Orientado a Resultado: Eficacia vs Eficiencia.
Publicado por Edgar Walter el 30/06/2018. Categoría: Blog
“Si eres claro con aquello que quieres,
el mundo responde con claridad”
Loretta Staples
Todas las empresas basan su gestión económica en un principio capital: deben generar un superávit que les permita luego reinvertir en su crecimiento. Para ello, cada una de sus partes debe operar bajo dos criterios que resulta vital entender: la eficacia y la eficiencia.
Aunque a primera vista podrían parecer lo mismo, no lo son, a pesar que son conceptos muy relacionados entre sí. Pero la habilidad para reconocer la diferencia y aterrizar estos dos conceptos en acciones concretas es fundamental para tener un negocio exitoso y que genere ganancias.
El criterio de la eficacia
La eficacia es lograr los resultados que nos proponemos: llegar a hacer las cosas de la manera correcta. Es seleccionar la tecnología adecuada, desarrollar una estrategia productiva acorde a la escala requerida y diferenciar su oferta de la del resto de la competencia.
Cumpliendo estos tres retos fundamentales (qué hacer, en que volumen y cómo hacerlo atractivo para la venta) es obvio que tendremos un emprendimiento exitoso, pero no siempre se puede lograr a la escala de un pequeño negocio. A los efectos, se estima que la eficacia de las pequeñas empresas oscila entre el 50 y el 80% de los casos, comparada con las empresas de clase mundial.

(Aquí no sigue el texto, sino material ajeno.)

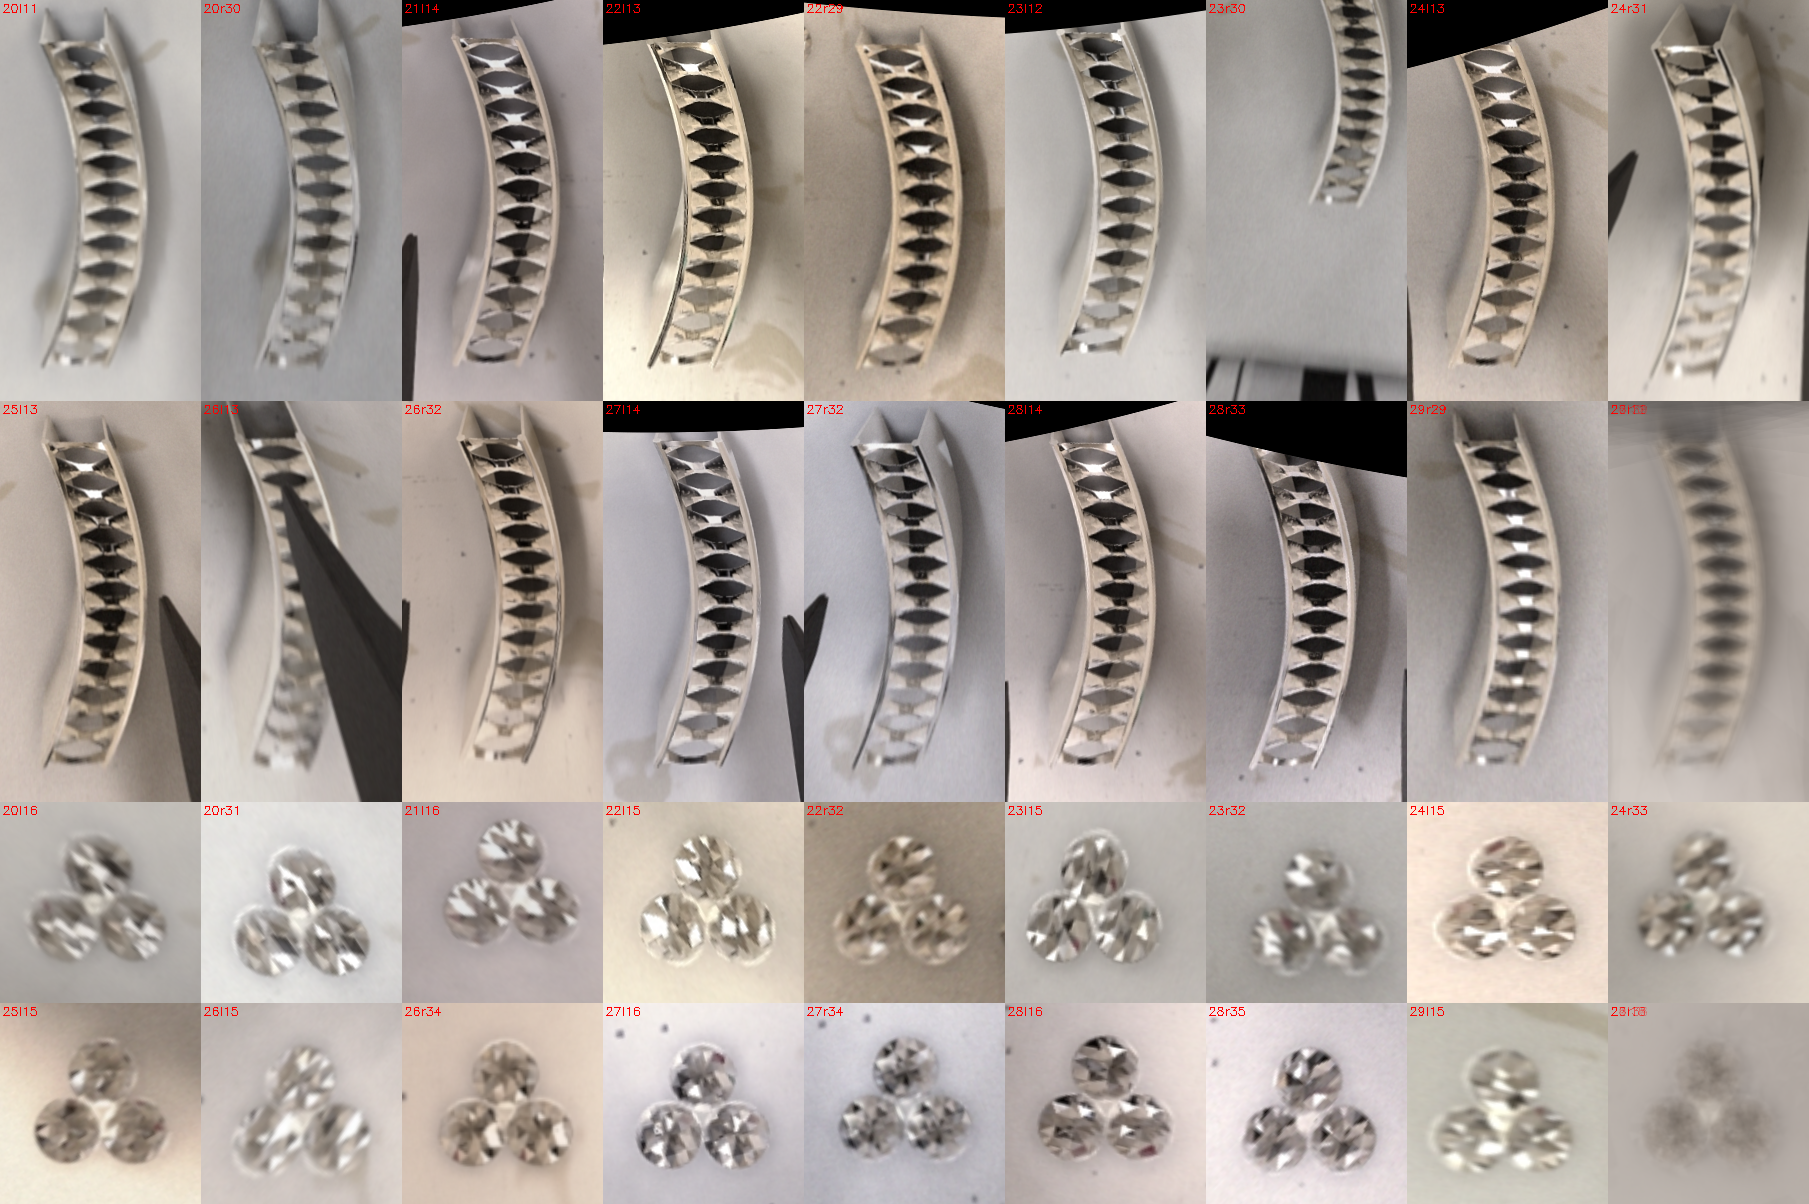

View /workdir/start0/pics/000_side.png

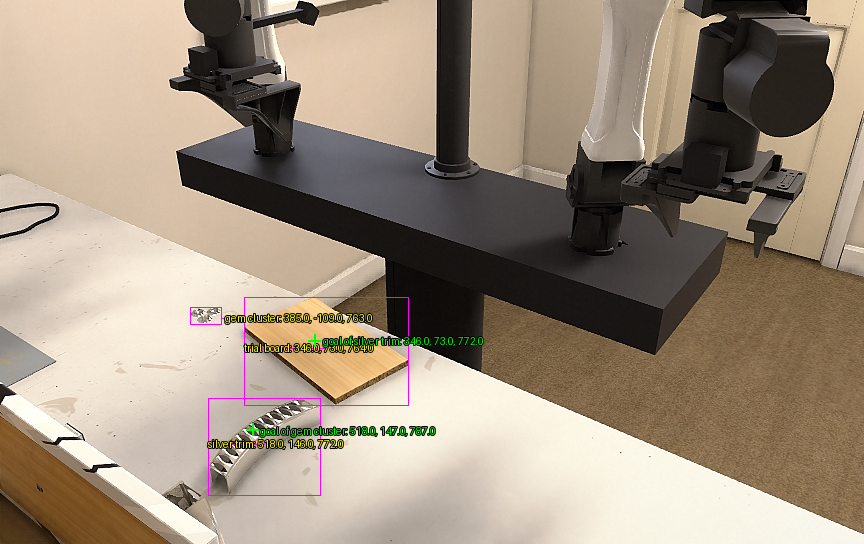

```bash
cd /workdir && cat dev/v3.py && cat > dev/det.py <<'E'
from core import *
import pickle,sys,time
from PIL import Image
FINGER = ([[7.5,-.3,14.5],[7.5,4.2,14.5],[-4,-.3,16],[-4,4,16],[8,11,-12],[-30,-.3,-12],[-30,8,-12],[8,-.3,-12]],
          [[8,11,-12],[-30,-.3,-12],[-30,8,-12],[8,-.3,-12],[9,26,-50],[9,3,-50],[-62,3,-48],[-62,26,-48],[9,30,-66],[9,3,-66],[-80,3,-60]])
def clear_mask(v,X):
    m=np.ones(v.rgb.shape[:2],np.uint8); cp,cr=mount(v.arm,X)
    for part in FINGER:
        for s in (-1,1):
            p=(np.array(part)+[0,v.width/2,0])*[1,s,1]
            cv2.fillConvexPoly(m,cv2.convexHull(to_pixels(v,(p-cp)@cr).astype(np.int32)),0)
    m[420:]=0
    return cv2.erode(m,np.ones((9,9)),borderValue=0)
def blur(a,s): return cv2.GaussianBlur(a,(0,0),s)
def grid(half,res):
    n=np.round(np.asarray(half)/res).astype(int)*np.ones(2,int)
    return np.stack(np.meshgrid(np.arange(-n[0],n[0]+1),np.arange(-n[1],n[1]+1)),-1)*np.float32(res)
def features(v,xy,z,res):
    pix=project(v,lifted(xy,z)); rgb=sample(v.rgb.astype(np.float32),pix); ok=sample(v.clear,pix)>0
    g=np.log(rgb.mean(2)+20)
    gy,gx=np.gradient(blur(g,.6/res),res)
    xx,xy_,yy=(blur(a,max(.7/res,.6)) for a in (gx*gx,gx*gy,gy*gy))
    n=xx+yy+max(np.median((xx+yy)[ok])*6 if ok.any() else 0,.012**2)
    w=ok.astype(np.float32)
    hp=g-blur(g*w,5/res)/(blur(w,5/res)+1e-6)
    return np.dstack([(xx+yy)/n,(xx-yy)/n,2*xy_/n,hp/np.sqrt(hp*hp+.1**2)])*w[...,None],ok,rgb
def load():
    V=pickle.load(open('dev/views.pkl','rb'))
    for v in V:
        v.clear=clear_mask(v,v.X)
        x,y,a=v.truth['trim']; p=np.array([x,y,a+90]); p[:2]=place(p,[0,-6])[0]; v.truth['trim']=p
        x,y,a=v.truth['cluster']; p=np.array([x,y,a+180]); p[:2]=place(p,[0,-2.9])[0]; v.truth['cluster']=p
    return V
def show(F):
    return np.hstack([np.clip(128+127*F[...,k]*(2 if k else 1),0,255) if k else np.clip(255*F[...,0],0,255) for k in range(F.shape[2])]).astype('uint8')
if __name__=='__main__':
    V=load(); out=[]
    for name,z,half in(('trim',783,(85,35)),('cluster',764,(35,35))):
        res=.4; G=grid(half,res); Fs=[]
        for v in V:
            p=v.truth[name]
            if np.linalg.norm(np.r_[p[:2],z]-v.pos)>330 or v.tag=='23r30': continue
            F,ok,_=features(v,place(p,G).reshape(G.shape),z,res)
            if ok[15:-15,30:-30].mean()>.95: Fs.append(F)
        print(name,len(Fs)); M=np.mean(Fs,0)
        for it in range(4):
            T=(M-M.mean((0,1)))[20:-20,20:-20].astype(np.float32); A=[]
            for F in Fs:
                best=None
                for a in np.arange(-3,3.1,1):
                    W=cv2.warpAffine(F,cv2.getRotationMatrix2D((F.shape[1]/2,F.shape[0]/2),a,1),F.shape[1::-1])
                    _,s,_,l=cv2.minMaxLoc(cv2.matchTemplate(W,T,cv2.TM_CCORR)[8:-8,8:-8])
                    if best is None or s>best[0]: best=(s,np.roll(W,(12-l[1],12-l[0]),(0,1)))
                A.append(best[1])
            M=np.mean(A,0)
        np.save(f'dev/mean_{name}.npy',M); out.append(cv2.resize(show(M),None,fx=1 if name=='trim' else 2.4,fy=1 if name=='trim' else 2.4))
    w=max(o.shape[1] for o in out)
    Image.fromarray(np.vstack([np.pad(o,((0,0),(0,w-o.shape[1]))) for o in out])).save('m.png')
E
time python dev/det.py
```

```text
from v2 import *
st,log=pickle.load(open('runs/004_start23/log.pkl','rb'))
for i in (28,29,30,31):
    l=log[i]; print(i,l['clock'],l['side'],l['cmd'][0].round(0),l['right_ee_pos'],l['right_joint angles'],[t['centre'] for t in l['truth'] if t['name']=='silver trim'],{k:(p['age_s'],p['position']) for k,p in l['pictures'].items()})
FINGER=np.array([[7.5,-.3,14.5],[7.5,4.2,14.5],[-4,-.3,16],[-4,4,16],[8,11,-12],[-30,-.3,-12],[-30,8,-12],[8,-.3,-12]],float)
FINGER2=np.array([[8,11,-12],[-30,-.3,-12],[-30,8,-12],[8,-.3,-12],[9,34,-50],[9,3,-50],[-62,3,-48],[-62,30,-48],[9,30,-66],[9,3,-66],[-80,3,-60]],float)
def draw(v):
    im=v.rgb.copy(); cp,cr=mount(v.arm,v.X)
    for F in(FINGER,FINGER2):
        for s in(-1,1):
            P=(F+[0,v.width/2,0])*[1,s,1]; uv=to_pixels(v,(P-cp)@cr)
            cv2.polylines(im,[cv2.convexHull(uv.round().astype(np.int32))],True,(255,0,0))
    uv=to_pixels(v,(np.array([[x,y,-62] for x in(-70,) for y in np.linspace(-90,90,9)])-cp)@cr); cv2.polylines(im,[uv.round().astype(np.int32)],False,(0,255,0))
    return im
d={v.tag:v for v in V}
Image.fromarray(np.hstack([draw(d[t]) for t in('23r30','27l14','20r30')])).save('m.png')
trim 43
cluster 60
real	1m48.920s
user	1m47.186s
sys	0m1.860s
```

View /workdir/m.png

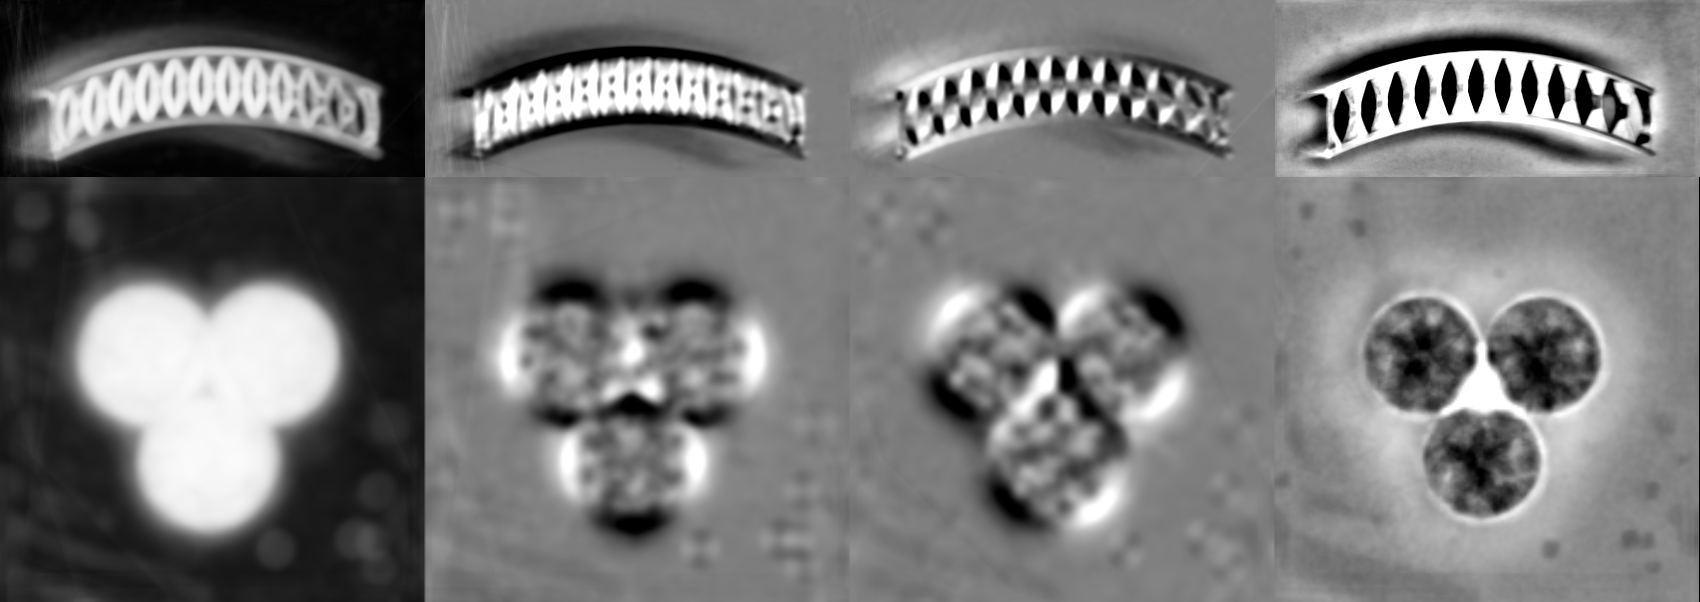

¿Por qué de este pobre desempeño? Porque, a diferencia de las empresas bien establecidas y de bolsillos profundos, un negocio que comienza no puede darse el lujo de alcanzar la eficacia a costa de un camino de prueba y error. Normalmente, para arrancar un emprendimiento a duras penas logramos reunir el capital necesario para hacer las cosas bien a la primera. No podemos darnos el lujo de andar y desandar caminos hasta encontrar la fórmula correcta.
La necesaria eficiencia
Eso es precisamente la eficiencia: hacer bien las cosas a la primera, sin desperdicio de recursos ni capital. Y es en ella que la pequeña empresa tiende a fallar, porque no hay un control estricto de los costos ni cómo reducirlos sin sacrificar la productividad y la calidad. Abundan en nuestra gestión los tiempos muertos, el desperdicio, el pobre uso de la reingeniería para hacer el proceso más ajustado, barato y óptimo. Sabemos que hacer y ser eficaces, pero no la mejor forma de hacerlo y somos ineficientes: se calcula que las pequeñas empresas solo alcanzan entre el 30 y el 60% de eficiencia con respecto a las empresas de clase mundial.
Cierto es que en ocasiones, para ser eficaz, la eficiencia debe ser primero dejada a un lado. Por ejemplo, cuando un chef está creando un plato nuevo: siempre habrá un gasto de ingredientes mientras encuentra el balance en un plato, que tendrá que hacer quizás unas cuantas veces ensayando combinaciones. Si es un cocinero de talento de seguro llegará a un producto eficaz, pero tanto en tiempo como en materiales deberá despilfarrar un poco para llegar a un producto eficaz.
Luego de recorrido el camino de la eficacia, tendrá exactamente la lista de ingredientes y el método de preparación del plato, por lo que podrá repetirlo una y otra vez y hasta optimizar el proceso para lograr hacerlo de la forma más eficiente.